Рождение Шилы вспоминалось, частями. Обычно, женщины не помнят толком, как они рожали, а может, просто так говорят. Говорят, что это вроде самозащиты, чтобы не вспоминать боль. Может, и я так же, подумала Фрика. Все помню, вроде, но вот боли дикой, парализующей, о которой все меня предупреждали — что-то не помню. Было больно, и даже очень, но не такая боль, чтобы кричать безумным голосом. А потом Шилу приволокли, чтобы я ее кормила, а мне так хотелось поспать и никого не видеть, но я была против кормилицы и кормила сама, так вот, положили эту несколько часов назад родившуюся стерву мне на мою миниатюрную грудь, которая от беременности едва увеличилась, семнадцать лет мне тогда всего и было — а она как впилась в нее, как если бы хотела ее отгрызть! Гадина. Я даже испугалась слегка. Но потом, когда она подросла, у нас с ней очень даже хорошие отношения установились, несмотря на очень небольшую, для двух разных поколений, разницу в возрасте. Очень мы с ней сблизились, хотя, возможно, моей заслуги в этом нет — Шила плохое настроение срывала на слугах, а ко мне приходила только зубоскалить да секретничать.
Потом еще Бук в меня некоторое время был влюблен, когда повзрослел, и впоследствии даже, вроде, вступался за меня, хотя перед кем ему было вступаться, когда меня оберегал сам всемогущий и грозный Фалкон?
А Зигвард — ну это Зигвард. Девчонка я тогда была, думала, что обвинение в трусости на него подействует, выведет из апатии, заставит его стать тем, кем он родился — великим политиком, человеком, за которым идут народы. Заставило — через семнадцать лет.
Таких, как Зигвард, любить невозможно — они самодостаточные, у них в жизни нет места для любви. А я все равно его любила. Я в этом уверена. Но тот Зигвард, которого я любила, был другой. Совсем другой. Он был — Зигвард до того, как его обозвали трусом. Совершенно другой человек. Мягкий, внимательный, добрый. Новый Зигвард к людям равнодушен. К большинству людей, во всяком случае.
Та встреча, те якобы любовные якобы утехи с человеком в маске, отняли у меня семнадцать лет. Крови-то сколько было в ту ночь! И противно — без поцелуев, без ласки, в углу, стоя, развернул меня к себе спиной, и сразу — больно, но я терпела и молчала, и думала, что так нужно, так всегда бывает, и гордилась собой, потому что не только красивые — я тоже могу, вот, например, этому понравилась и понадобилась.
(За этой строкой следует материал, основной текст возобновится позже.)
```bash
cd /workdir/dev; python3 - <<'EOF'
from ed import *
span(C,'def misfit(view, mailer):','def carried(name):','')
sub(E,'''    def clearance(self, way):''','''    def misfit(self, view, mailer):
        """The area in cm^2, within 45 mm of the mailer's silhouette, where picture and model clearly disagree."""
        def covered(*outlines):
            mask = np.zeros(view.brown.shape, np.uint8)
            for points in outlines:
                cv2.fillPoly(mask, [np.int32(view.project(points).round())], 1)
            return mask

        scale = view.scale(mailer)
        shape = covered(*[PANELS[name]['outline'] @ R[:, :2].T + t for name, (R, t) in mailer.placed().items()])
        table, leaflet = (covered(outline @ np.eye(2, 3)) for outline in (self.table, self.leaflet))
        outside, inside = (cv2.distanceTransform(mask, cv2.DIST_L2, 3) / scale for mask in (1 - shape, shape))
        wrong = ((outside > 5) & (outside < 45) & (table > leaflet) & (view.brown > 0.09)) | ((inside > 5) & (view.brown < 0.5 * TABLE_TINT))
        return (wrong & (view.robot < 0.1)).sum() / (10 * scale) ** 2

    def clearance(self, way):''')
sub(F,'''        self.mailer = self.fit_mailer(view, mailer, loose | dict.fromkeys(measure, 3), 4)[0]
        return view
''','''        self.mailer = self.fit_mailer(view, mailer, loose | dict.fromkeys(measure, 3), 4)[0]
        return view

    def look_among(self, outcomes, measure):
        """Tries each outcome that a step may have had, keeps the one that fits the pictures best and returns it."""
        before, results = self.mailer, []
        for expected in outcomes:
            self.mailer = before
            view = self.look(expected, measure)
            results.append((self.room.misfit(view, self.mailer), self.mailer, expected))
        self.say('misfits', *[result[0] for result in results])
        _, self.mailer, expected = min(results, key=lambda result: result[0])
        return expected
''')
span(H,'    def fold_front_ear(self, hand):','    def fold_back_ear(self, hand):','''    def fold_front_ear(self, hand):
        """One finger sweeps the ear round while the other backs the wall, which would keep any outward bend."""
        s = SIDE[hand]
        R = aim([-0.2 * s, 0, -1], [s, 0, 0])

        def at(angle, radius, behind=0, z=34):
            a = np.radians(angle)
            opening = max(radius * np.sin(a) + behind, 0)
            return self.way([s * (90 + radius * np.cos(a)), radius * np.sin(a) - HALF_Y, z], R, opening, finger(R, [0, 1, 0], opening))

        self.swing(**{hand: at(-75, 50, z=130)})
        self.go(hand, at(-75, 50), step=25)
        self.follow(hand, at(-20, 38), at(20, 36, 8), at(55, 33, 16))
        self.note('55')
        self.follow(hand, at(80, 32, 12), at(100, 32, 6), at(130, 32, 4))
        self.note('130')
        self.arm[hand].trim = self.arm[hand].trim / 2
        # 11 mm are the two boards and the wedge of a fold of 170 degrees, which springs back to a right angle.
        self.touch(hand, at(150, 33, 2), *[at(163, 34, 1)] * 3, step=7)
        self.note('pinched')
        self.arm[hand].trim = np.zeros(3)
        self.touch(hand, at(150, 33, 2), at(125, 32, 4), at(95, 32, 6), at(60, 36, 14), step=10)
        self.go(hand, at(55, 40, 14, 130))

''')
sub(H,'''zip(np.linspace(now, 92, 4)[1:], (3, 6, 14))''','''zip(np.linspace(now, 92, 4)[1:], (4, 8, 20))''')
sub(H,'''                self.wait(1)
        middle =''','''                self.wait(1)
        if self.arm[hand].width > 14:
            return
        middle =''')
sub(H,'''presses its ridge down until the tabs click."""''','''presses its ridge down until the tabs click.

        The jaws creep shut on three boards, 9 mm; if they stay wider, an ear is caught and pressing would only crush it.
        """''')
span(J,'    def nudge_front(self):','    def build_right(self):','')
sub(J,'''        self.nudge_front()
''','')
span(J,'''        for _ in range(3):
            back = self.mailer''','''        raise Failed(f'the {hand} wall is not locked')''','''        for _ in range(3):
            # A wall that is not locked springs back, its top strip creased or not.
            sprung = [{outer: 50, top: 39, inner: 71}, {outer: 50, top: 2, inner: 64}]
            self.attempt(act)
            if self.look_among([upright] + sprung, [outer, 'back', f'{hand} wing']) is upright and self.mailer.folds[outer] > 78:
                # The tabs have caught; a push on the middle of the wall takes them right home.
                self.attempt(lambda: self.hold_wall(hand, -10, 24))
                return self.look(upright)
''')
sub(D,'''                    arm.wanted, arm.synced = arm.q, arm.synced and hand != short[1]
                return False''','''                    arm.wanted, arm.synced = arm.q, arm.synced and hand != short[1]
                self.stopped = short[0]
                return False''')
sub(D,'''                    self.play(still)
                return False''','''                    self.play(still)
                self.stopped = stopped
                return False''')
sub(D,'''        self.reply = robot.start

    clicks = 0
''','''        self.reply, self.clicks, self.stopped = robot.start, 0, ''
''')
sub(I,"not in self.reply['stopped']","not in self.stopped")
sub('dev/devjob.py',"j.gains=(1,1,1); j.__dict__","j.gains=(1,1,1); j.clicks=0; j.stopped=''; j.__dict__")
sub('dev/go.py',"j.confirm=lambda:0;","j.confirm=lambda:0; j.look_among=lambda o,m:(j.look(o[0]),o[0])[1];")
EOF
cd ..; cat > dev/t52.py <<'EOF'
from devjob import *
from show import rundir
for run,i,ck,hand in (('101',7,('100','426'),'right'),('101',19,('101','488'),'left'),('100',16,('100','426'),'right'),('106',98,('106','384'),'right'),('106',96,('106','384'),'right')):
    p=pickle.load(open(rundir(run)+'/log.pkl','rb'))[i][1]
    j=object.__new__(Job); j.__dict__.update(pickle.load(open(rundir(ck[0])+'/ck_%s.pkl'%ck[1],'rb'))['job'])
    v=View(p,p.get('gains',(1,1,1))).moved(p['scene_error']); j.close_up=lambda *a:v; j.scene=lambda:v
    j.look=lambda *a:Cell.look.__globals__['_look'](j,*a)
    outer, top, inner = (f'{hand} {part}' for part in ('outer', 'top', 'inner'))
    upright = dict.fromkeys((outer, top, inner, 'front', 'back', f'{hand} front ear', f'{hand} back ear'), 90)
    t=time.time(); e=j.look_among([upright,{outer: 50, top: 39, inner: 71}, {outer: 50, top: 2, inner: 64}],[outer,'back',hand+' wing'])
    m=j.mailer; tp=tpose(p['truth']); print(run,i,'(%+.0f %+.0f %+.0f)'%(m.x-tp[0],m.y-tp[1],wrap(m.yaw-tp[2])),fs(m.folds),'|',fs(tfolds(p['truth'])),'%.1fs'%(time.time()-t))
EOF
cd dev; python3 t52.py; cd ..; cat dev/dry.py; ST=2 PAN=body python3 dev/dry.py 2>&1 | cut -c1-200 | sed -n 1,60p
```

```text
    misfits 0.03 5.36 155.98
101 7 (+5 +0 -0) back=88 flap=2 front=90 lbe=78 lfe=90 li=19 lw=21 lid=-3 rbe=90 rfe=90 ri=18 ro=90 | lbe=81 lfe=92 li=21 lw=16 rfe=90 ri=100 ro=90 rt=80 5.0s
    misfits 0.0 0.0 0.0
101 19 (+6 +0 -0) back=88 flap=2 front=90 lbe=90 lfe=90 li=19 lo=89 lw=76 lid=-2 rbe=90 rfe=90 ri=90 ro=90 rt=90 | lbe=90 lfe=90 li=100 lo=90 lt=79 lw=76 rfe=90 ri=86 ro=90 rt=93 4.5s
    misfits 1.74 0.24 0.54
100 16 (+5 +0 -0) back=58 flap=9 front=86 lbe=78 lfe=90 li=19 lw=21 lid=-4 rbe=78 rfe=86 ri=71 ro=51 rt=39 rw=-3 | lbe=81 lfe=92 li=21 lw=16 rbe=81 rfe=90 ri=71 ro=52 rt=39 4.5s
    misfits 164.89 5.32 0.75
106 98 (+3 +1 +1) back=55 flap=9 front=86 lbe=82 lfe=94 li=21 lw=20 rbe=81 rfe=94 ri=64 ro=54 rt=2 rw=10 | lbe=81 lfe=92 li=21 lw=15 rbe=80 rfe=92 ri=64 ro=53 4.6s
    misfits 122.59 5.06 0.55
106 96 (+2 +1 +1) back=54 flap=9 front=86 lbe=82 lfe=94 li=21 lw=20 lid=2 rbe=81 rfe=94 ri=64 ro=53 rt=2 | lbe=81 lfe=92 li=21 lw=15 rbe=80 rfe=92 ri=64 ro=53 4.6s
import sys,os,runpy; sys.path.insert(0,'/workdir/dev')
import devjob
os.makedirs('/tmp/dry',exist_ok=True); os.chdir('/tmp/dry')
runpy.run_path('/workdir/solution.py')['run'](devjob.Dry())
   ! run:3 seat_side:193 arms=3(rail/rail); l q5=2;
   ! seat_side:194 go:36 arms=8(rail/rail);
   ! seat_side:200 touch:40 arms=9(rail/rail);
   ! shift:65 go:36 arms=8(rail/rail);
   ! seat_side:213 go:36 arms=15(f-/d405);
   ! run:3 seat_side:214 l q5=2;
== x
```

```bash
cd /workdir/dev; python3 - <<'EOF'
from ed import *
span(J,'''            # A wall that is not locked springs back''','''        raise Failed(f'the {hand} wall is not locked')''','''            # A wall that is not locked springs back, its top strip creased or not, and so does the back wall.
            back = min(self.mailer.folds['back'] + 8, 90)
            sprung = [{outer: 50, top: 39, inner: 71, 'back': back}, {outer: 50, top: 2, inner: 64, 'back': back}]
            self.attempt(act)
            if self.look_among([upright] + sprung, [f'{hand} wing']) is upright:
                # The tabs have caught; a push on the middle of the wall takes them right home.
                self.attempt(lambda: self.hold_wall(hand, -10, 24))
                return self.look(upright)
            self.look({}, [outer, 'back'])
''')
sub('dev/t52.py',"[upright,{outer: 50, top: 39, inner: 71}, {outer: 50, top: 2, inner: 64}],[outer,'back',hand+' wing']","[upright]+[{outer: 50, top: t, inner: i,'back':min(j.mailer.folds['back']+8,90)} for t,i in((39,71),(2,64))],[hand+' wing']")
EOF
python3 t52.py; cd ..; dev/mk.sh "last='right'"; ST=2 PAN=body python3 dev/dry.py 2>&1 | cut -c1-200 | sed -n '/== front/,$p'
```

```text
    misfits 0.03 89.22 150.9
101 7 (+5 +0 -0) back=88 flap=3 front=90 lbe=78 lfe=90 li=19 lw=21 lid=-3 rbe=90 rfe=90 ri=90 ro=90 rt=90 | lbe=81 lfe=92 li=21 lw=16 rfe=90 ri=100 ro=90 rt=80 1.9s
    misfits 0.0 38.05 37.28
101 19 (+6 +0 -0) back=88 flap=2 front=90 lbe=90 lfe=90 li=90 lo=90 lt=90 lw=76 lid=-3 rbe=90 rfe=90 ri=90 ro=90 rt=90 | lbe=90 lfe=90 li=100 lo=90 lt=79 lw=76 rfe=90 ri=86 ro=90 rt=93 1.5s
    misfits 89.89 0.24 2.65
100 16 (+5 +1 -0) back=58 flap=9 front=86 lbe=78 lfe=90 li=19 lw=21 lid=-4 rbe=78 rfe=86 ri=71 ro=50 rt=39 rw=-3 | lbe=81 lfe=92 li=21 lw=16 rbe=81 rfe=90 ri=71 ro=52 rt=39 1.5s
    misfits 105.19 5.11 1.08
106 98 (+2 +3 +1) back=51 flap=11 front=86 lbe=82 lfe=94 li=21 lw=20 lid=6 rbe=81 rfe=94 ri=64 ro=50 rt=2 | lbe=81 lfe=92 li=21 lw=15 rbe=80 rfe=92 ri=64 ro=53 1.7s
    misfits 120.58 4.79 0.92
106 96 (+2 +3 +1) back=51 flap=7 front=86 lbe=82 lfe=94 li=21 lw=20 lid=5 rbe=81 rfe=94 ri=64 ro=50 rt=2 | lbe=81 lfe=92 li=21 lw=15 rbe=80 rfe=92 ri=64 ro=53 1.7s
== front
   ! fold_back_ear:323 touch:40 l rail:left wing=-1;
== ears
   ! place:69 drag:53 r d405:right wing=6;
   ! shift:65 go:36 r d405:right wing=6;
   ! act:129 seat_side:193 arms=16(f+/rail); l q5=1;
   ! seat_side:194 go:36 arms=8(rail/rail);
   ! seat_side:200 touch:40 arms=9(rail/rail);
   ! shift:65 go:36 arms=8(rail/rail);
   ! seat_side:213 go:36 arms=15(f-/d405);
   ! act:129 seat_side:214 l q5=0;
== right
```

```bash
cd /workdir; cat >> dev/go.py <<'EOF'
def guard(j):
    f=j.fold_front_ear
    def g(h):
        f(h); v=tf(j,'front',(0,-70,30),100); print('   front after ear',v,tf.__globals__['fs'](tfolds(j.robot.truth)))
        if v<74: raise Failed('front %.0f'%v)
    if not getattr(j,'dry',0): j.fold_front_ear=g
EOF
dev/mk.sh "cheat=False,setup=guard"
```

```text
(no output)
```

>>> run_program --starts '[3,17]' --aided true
Но потом был Брант. И во время, и до того. Такое ощущение, что Брант был всегда. Сначала ребенком запомнился, очень глубоко, ибо единственный из всех умудрился за три минуты наговорить столько добрых слов, сколько я за годы до этого, и после этого тоже — не слышала, и говорил их вполне искренне. Возможно поэтому я сразу его узнала во взрослом исполнении, и может даже подумала что, наверное, ждала именно его все эти годы, думая, что жду Зигварда. Взрослый Брант столько изменил в моем мировоззрении, столько развернул наоборот, кроме одного — не смог остановить инерцию семнадцати лет романтического восхищения Зигвардом. А на верную смерть я его в Страну Вантит не посылала, пусть Шила не буйствует! Откуда мне было знать, что он действительно туда попадет! Что вообще соберется туда ехать — авантюрист и повеса!
А про снятие заклятия все объяснил Фалкон. Сказал, что попросил Волшебника снять, чтобы можно было меня с собой забрать при отступлении. Неужели это сделал Брант? Неужели именно Брант именно за мной приходил в Замок Оранжевых Листьев?